For quite a while the answer was seen as revolutionary communism and indeed it seems the majority of artists and arts critics in Europe at the time were associated with one variety or another of Marxism. That that didn't turn out quite as successfully as hoped is another story.

Maury said...

I must say that this is about what I expected. Artists of whatever type engage in all kinds of wild assertions about art in general and about their art in particular. They are also merchants after all. Much of what Ernst said in the passage is pretty much nonsense. As for untrammeled Surrealistic subjectivity what was Romanticism, Impressionism, Cubism? Wasn't Bosch rather surrealistic?Wagner set the ball rolling with his published rants and it became a landslide among all kinds of 20th C artists. Now composers and artists spend more time talking about their art than actually doing it. Again almost all of it is polemical or self justifying farragos.

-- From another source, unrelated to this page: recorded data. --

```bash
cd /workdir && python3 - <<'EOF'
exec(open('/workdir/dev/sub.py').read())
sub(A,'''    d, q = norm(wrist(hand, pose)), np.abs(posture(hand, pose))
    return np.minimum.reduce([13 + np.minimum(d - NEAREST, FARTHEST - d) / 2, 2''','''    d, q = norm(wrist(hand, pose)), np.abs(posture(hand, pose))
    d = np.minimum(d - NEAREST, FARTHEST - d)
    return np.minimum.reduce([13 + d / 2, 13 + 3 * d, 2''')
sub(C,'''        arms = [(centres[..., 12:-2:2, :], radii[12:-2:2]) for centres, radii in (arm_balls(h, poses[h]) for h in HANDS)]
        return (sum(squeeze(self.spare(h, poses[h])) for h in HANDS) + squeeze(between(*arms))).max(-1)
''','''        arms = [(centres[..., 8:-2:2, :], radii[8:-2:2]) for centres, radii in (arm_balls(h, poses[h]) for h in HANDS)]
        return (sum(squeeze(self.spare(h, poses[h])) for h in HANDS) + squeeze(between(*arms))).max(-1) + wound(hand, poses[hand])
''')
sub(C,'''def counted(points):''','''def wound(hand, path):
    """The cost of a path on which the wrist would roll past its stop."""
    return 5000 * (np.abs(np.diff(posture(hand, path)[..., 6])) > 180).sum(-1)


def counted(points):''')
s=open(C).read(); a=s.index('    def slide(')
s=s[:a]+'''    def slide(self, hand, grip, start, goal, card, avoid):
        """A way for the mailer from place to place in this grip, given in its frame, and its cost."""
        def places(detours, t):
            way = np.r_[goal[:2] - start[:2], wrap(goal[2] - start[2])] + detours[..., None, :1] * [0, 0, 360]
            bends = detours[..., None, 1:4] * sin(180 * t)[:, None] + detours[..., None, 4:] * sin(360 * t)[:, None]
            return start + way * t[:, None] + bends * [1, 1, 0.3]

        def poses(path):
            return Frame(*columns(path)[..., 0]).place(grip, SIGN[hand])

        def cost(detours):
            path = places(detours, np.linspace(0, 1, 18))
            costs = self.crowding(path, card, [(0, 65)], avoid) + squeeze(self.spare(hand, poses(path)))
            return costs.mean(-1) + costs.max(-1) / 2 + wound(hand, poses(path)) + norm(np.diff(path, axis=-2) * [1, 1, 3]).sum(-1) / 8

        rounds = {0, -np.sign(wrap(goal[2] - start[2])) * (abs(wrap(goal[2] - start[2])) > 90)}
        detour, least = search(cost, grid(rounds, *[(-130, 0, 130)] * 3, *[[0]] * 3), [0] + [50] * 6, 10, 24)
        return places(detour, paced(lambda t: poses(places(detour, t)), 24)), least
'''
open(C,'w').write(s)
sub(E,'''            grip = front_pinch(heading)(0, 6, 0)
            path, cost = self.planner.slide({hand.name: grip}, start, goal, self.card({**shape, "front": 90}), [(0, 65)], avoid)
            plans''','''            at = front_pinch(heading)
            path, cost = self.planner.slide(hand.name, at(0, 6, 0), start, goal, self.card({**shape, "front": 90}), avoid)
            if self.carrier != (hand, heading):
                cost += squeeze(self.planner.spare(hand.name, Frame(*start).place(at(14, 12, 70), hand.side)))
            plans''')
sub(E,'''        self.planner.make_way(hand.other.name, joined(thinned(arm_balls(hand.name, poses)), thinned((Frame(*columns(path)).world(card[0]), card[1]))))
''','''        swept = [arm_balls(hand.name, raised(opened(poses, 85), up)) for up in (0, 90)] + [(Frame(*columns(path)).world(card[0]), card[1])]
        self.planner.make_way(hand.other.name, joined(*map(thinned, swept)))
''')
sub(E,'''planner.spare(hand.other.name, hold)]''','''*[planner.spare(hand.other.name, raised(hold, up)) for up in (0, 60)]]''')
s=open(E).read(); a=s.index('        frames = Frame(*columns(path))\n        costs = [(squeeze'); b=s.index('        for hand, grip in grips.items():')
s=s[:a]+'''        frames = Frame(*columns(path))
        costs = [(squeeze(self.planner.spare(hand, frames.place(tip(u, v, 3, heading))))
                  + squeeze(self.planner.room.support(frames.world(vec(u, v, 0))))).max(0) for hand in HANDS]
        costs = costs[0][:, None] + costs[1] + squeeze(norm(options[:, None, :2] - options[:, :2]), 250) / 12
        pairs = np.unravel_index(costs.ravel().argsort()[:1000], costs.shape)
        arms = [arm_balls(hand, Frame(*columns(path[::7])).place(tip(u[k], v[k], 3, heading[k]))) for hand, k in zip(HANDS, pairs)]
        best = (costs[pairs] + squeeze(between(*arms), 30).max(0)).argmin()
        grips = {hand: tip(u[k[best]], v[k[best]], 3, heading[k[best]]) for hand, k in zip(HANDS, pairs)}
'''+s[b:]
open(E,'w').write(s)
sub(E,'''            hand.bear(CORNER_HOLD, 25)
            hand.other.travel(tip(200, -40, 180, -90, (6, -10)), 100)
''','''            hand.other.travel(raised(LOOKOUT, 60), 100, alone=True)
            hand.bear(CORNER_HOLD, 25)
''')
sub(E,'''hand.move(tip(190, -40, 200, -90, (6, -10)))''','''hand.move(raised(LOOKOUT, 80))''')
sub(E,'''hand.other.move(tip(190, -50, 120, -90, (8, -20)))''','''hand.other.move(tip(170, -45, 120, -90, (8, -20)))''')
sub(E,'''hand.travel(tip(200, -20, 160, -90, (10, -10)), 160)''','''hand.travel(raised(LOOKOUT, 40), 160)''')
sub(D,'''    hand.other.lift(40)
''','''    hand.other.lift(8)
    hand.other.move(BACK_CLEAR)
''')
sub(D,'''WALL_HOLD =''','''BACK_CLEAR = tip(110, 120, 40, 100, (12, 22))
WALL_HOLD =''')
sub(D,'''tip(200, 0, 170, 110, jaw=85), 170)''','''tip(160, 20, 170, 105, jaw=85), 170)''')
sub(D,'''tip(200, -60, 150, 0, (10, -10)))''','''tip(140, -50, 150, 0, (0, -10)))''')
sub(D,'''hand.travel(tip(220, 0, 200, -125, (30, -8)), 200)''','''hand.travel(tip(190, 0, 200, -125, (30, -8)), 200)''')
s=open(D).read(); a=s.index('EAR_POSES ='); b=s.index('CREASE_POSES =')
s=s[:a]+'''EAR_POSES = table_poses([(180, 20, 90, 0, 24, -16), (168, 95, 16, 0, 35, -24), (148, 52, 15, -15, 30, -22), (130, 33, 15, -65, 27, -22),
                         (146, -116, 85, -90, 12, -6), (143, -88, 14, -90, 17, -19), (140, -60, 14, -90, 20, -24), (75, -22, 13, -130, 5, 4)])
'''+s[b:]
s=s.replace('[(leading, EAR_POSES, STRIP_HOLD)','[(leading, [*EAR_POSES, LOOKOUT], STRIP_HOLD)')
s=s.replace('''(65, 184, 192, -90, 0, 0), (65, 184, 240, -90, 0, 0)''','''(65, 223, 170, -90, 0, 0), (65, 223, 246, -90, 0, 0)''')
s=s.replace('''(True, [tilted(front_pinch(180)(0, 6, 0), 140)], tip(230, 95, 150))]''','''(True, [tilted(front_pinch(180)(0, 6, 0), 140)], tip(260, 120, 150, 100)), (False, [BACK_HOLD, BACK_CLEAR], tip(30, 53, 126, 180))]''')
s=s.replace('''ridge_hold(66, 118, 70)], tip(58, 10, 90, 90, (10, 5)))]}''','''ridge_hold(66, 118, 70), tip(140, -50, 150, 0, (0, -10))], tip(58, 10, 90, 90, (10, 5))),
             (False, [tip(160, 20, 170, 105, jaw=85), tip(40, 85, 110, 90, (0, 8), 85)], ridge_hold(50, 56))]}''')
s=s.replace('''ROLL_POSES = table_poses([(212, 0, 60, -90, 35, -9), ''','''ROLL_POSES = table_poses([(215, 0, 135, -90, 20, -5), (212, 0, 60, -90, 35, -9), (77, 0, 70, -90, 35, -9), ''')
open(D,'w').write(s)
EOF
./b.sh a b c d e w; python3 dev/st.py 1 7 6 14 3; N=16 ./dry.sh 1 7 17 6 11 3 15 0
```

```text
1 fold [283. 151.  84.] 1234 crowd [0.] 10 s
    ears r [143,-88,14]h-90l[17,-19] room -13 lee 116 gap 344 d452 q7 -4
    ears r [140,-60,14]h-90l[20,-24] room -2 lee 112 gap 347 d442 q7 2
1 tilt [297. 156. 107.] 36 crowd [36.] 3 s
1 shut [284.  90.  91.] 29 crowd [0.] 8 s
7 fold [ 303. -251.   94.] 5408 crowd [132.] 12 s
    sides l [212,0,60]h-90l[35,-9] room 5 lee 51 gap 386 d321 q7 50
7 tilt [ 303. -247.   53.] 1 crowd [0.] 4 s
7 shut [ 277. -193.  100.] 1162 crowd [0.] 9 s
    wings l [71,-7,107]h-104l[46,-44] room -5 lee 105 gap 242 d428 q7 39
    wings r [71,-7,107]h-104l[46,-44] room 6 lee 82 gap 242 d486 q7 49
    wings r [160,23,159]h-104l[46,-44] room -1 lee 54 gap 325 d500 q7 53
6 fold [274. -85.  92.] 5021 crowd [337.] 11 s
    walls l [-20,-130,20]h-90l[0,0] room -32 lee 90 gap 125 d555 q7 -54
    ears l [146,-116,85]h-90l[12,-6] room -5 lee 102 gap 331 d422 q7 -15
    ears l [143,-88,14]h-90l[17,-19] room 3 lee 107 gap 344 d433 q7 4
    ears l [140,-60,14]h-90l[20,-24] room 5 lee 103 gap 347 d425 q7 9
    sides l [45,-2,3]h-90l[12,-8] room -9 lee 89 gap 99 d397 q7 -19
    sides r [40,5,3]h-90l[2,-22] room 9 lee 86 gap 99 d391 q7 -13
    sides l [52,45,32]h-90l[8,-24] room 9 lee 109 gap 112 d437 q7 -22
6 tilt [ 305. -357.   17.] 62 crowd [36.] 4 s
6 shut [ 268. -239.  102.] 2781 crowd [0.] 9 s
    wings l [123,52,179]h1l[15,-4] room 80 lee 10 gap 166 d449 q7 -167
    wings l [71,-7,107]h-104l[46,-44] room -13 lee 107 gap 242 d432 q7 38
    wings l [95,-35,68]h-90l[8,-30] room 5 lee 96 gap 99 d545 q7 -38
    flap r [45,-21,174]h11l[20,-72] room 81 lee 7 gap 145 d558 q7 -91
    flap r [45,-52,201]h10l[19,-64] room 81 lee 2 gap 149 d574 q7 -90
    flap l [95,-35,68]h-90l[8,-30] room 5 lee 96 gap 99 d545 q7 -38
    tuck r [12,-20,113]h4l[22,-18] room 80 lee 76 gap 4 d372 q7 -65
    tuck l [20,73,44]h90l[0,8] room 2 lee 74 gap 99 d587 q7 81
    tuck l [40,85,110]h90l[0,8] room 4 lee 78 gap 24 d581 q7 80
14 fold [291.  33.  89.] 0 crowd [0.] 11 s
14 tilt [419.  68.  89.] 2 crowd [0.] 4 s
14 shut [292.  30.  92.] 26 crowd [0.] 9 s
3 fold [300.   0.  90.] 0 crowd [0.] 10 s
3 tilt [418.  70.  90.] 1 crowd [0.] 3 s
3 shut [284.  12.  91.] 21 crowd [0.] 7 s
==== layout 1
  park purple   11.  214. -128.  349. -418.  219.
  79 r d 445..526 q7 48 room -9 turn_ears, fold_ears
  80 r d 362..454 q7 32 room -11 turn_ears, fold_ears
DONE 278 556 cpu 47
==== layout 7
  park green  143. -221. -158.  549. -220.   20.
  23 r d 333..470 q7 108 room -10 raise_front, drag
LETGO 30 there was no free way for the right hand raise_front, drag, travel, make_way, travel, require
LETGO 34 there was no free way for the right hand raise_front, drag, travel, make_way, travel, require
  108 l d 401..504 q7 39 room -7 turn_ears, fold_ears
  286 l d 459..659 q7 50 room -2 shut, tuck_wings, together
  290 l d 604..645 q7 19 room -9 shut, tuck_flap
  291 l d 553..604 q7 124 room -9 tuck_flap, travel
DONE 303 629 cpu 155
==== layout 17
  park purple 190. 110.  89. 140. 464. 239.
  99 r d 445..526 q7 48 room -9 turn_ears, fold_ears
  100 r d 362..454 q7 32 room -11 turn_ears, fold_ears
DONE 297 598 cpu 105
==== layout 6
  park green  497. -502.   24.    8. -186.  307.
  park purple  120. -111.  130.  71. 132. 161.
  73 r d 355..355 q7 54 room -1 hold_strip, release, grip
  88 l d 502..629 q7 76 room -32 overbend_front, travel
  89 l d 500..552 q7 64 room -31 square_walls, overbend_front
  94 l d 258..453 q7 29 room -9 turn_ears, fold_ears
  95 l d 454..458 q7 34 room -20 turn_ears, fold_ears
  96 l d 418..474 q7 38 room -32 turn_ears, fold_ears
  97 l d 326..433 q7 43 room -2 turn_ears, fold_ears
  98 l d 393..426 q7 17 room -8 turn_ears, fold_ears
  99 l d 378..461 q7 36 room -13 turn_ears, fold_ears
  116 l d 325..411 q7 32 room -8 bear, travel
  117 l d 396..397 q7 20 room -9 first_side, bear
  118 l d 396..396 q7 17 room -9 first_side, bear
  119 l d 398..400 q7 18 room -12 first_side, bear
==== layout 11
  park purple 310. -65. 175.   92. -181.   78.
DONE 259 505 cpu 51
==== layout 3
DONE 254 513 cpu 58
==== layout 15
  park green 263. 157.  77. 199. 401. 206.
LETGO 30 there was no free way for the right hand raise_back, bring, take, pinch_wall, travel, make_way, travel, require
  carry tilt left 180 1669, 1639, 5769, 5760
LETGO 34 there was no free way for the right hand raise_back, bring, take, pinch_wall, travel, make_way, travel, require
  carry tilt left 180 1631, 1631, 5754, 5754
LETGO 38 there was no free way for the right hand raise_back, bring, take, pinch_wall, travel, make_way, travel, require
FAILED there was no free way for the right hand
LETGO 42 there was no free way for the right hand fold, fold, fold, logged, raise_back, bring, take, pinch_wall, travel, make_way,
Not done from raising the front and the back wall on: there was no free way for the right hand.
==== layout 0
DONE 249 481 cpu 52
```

My point is still the same. There in no relationship between what Ernst said and what he was doing artistically. His very polished art does not break with the trajectory of Western painting; it just extends it. Yes Germano-Austrian artists in this era were despairing due to their nation's defeats and subsequent chaos. This was much less true of artists outside of central Europe I might add. Kandinsky and Henri Rousseau were far more disruptive in their art and influence and yet spoke in more positive terms about Art and their own works.

Wenatchee the Hatchet said...

Tom Wolfe's The Painted Word remains one of the best satires of art criticism and visual artists turning into psuedo-literary posers of the last fifty years. It does seem that there a few artists who write more about their visual creations than they can possibly say within those visual creations. The Wittenburg Door long ago had a satirical cartoon where a Christian singer-songwriter is shown holding his guitar and says "Let me spend fifteen minutes talking about the biographical and theological circumstances and significance of this three minute song".

So it's not just in classical music, the impulse to talk more about an art than actually doing it shows up in certain subsets of popular music, too.

Bryan Townsend said...

One of my ongoing reading projects is the mammoth volume Art in Theory 1900 - 2000 (1,200 pages!). I have to confess that this is the first time I have set out to read a significant amount of discussion of the (primarily) visual arts and it is illuminating to say the least. Yes, I read with great enjoyment the Tom Wolfe book.

After this, I intend to re-read John Cage's writings.